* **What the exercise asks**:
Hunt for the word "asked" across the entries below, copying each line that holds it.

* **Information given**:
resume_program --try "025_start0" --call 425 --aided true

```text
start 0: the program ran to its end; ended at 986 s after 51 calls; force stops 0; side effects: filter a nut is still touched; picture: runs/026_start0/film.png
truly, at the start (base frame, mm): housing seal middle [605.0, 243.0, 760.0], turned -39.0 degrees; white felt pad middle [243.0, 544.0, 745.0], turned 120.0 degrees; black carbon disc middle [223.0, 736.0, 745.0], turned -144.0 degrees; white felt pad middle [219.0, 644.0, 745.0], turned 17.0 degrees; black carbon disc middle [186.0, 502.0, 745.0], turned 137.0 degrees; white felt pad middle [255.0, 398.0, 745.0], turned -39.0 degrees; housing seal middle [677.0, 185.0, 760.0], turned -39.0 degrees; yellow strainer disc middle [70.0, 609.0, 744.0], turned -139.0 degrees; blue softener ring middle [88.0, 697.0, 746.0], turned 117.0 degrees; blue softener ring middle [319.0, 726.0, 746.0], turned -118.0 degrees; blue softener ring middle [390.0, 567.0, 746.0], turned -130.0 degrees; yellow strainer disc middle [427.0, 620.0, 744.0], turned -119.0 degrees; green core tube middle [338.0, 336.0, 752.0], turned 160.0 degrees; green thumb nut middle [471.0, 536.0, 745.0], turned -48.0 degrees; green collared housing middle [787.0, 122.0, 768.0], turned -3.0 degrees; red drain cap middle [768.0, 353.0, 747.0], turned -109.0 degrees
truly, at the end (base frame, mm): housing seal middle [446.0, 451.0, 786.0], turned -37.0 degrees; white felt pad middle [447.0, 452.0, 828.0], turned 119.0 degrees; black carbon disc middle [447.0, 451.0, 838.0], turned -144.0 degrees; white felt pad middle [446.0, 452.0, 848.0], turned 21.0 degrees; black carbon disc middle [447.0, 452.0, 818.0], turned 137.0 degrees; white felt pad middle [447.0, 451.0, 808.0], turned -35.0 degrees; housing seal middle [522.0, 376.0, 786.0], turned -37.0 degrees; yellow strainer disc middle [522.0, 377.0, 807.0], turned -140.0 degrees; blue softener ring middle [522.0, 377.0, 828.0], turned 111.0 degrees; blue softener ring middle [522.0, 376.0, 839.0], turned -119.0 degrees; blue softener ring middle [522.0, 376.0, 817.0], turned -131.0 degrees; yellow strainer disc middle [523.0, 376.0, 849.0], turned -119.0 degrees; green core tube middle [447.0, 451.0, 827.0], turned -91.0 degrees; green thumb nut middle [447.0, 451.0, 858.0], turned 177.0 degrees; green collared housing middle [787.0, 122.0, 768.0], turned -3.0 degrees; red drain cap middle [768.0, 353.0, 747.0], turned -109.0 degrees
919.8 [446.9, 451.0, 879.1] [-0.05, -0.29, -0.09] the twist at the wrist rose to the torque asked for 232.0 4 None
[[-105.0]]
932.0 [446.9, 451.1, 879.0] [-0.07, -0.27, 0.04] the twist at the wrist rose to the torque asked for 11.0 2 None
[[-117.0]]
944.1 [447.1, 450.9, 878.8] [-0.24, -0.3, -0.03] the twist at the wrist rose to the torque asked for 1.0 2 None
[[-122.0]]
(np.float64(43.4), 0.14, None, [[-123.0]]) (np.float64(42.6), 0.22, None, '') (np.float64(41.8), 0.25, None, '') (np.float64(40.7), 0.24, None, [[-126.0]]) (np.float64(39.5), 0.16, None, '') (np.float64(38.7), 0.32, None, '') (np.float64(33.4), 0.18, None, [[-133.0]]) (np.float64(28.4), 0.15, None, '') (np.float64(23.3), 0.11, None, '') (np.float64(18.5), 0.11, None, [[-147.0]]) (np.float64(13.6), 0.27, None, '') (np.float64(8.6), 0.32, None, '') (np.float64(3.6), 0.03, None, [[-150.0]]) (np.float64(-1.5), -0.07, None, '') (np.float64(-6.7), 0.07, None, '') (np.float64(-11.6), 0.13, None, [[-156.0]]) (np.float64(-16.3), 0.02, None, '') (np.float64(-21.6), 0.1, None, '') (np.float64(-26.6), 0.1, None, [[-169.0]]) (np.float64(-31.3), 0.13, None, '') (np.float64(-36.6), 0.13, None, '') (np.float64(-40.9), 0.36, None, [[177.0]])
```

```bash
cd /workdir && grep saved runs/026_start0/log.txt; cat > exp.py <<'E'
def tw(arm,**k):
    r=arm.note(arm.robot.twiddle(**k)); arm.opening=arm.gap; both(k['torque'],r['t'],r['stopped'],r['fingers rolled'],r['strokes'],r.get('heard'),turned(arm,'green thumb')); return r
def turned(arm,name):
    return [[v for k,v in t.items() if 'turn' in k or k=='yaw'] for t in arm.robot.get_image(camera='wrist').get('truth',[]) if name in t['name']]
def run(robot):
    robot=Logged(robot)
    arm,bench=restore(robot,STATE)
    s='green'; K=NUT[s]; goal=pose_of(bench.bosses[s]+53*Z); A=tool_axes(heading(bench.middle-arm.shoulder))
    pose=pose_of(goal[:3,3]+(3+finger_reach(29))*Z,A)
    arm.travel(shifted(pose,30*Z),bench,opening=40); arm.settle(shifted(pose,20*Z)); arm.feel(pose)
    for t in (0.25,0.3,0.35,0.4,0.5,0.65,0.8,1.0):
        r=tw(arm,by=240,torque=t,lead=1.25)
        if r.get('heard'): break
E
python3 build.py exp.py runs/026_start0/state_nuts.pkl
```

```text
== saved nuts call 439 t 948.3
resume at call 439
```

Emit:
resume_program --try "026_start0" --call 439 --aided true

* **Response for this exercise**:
919.8 [446.9, 451.0, 879.1] [-0.05, -0.29, -0.09] the twist at the wrist rose to the torque asked for 232.0 4 None
932.0 [446.9, 451.1, 879.0] [-0.07, -0.27, 0.04] the twist at the wrist rose to the torque asked for 11.0 2 None
944.1 [447.1, 450.9, 878.8] [-0.24, -0.3, -0.03] the twist at the wrist rose to the torque asked for 1.0 2 None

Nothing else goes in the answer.